In the bell jar of Generation Wealth, there are some glimmers of sanity: Unlike the US (thanks, Obama!), Iceland refused to bail out its banks and now thrives as a sustainable economy, rediscovering fishing, knitting, and social justice. Rock musician–turned–Best Party politician Óttarr Proppé, currently Iceland’s minister of health, poses impishly in a mustard suit he wears to photobomb group photos of square colleagues. “When things are very unequal, I think it’s very hard for individuals to find dignity in themselves,” he says. “We were at a point where a different view of things was important.” In Berkeley, California, cheerful environmentalist Annie Leonard lives communally with neighbors to “avoid waste and the stress of consumerism” and opines from her hippie oasis, “If we peg our level of satisfaction to these commercialized values, we will never, ever have enough. . . . Once you get on that path, it’s like being a slave.”
It’s impossible to do justice to this Boschian tableau. The cumulative effect is haunting and clarifying, and Greenfield’s closing image is a rich summation: At Magic City, a strip club in Atlanta, a dancer clad only in sparkly heels scrambles to grab dollar bills flung by a “baller” who has made it rain. DJ Esco philosophizes: “Money is power. It’s saying, ‘I can do whatever I want. I can throw this money on her ass. I don’t give a fuck about this money.’”

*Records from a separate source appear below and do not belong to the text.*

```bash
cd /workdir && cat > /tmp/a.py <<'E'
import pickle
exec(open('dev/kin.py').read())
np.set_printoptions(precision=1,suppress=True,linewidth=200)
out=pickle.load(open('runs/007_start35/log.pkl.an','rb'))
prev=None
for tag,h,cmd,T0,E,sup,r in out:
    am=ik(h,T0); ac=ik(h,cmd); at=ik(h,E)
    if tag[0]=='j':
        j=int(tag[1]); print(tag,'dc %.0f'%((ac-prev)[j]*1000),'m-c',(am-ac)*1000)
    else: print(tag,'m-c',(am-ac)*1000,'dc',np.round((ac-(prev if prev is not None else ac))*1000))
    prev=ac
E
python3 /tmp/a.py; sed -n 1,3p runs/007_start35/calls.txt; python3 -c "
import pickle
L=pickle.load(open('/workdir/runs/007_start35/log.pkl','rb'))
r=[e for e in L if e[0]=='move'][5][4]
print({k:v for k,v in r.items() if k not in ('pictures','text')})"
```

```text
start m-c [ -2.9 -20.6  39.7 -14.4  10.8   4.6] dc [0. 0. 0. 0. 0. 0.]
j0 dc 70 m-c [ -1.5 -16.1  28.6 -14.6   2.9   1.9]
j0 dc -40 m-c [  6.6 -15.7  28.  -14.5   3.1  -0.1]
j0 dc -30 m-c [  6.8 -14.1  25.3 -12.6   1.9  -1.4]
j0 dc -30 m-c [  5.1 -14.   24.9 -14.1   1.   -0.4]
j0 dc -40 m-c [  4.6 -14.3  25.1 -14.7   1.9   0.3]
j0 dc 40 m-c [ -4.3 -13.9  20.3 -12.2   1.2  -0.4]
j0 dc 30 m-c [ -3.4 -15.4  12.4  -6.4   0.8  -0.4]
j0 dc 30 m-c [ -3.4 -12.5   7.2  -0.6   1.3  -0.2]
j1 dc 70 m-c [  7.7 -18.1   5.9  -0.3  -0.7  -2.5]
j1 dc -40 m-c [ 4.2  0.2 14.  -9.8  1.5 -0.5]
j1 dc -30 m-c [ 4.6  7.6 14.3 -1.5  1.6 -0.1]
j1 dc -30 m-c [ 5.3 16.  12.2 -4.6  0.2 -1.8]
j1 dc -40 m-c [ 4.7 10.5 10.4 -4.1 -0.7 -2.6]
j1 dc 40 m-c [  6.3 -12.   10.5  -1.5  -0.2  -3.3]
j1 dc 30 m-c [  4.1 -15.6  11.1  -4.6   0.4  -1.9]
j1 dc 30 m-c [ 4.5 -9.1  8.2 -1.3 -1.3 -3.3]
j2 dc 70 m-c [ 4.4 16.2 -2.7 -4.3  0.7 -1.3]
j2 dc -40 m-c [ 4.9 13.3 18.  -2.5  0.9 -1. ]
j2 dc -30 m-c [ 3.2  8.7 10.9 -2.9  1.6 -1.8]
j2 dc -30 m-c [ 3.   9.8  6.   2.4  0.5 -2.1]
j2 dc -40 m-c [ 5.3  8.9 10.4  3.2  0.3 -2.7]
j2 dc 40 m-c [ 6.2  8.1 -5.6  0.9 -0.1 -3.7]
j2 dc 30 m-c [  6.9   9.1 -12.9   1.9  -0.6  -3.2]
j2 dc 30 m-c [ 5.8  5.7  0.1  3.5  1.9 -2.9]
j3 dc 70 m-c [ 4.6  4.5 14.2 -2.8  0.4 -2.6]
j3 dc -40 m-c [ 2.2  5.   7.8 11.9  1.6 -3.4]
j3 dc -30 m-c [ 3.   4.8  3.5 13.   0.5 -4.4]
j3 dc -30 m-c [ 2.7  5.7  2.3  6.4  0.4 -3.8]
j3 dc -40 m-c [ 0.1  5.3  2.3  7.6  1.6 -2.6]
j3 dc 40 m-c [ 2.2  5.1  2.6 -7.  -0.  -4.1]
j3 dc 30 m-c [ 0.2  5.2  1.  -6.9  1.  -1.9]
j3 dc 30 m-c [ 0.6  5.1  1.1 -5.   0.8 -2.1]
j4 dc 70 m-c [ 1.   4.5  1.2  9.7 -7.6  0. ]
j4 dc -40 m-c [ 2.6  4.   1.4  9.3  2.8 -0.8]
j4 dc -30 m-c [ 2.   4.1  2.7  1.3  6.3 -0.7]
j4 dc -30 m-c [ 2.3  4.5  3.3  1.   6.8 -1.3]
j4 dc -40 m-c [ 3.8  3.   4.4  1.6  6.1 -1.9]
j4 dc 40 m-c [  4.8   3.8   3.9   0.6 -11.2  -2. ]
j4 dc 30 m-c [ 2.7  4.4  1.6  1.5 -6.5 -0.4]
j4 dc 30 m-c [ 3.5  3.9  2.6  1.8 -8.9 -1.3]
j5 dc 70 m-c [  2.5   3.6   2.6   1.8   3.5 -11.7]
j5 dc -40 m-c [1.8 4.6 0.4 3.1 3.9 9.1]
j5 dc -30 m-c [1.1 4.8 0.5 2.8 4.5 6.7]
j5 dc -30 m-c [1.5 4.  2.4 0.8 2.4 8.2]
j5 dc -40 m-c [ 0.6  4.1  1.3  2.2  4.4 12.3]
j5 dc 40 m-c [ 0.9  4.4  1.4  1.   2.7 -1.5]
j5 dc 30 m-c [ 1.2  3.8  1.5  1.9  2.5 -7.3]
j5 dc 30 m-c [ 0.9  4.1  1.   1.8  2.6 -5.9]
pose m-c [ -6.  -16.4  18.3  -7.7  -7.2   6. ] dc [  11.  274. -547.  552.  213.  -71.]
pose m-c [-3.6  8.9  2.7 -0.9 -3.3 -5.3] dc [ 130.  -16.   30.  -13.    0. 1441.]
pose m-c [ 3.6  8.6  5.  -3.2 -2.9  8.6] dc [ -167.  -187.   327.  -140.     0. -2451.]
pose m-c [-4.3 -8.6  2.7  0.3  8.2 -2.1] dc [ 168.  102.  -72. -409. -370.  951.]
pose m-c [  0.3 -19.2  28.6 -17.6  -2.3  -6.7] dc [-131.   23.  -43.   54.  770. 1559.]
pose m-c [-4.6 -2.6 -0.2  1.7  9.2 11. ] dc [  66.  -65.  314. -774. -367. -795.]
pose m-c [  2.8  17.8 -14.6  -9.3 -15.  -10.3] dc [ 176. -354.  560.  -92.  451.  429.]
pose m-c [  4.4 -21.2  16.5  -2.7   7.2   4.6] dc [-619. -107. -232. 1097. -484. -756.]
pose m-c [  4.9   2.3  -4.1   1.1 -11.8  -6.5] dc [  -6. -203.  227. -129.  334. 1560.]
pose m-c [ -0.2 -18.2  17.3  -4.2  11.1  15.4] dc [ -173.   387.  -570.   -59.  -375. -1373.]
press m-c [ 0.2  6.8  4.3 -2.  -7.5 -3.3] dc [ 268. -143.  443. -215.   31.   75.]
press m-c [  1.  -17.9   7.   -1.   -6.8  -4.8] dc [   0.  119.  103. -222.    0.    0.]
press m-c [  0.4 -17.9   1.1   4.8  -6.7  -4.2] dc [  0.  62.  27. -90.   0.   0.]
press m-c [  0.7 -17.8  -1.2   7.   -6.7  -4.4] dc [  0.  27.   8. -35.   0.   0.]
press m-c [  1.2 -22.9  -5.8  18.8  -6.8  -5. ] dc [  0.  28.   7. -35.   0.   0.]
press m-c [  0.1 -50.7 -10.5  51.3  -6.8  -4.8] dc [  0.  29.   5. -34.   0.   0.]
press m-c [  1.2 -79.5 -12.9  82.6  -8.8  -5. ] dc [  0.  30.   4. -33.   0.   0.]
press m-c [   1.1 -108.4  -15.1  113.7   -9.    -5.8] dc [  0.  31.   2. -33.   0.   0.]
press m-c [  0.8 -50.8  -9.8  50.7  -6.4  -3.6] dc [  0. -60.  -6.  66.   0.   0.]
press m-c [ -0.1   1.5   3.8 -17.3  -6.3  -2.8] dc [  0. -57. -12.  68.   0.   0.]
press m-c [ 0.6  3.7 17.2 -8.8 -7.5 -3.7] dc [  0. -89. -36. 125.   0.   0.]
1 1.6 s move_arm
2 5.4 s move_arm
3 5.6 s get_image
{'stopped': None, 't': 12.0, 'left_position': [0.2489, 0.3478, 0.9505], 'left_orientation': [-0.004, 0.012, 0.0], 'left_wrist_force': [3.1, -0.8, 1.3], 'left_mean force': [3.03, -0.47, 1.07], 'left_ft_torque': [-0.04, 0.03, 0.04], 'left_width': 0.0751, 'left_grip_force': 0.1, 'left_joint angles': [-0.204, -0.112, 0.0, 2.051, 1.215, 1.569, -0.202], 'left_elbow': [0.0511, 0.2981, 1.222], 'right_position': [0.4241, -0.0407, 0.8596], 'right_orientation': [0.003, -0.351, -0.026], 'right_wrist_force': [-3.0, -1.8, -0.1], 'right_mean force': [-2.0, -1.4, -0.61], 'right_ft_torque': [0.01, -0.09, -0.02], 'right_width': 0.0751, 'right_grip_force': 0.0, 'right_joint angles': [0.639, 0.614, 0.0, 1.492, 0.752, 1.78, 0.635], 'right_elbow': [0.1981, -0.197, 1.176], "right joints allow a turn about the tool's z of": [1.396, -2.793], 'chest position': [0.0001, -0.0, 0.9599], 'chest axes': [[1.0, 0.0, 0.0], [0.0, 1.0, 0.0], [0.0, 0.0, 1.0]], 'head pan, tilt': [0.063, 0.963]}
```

If only the US, like Iceland, could learn from the crash and revert to a sustainable culture organized around human dignity! But neoliberalism and its shortsighted values continue to exacerbate inequality and hollow out our institutions into profit funnels for Wall Street. By the end of the book, it’s clear that the delusions and waste of Generation Wealth are left still largely unaddressed. What could possibly go wrong?
Rhonda Lieberman is a writer in New York.